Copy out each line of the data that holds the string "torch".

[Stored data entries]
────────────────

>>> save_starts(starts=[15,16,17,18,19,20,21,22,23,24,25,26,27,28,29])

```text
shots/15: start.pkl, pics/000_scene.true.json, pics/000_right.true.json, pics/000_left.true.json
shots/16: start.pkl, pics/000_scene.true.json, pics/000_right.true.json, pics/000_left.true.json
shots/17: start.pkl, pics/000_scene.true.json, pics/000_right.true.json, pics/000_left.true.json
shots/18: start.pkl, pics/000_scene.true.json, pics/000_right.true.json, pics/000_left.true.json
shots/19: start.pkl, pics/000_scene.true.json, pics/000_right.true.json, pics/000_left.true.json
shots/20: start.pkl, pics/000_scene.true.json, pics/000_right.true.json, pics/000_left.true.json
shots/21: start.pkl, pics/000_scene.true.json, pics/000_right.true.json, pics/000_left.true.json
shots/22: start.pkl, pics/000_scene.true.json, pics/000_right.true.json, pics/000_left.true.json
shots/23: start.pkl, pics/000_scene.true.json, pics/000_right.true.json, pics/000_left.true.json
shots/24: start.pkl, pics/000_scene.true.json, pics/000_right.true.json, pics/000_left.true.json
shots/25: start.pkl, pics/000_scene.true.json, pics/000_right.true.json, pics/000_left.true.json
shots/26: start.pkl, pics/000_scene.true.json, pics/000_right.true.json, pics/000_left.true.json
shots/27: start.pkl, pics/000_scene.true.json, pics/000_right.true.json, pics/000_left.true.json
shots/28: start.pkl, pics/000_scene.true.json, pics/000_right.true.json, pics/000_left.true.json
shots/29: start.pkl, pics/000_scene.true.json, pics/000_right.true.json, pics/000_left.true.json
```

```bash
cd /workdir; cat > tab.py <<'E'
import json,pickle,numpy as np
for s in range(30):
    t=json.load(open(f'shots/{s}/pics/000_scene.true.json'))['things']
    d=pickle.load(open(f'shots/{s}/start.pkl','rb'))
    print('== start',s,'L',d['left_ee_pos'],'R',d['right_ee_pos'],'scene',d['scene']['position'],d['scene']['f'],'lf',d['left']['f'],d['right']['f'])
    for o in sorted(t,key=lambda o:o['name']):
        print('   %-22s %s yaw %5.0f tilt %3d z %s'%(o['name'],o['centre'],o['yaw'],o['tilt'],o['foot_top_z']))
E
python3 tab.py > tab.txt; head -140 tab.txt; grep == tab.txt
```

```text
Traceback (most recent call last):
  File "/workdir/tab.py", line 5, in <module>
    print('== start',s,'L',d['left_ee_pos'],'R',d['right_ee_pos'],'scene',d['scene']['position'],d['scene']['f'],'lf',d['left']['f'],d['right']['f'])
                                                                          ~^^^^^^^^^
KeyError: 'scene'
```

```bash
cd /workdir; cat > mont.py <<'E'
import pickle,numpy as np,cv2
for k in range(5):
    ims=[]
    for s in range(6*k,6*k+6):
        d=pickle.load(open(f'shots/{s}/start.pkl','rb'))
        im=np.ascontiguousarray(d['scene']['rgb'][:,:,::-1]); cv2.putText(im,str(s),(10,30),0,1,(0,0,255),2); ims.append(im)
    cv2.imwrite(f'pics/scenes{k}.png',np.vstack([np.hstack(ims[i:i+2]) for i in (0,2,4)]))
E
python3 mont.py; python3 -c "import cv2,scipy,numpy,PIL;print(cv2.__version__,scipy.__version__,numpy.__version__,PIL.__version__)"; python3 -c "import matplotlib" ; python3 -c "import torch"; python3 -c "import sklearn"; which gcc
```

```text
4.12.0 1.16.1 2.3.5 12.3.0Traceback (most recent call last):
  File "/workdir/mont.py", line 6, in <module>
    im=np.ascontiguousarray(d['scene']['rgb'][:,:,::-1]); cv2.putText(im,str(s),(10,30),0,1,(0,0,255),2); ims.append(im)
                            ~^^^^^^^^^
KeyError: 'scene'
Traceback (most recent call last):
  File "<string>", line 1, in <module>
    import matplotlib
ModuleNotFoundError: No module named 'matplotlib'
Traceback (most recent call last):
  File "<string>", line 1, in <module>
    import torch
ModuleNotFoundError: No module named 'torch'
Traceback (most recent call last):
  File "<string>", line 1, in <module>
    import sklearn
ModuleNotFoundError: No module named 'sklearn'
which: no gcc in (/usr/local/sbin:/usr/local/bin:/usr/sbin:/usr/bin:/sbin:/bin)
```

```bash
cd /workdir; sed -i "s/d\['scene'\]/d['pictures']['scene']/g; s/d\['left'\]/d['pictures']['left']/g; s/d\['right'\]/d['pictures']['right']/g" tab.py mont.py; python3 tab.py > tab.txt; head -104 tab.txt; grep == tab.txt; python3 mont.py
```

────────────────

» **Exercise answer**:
python3 mont.py; python3 -c "import cv2,scipy,numpy,PIL;print(cv2.__version__,scipy.__version__,numpy.__version__,PIL.__version__)"; python3 -c "import matplotlib" ; python3 -c "import torch"; python3 -c "import sklearn"; which gcc
    import torch
ModuleNotFoundError: No module named 'torch'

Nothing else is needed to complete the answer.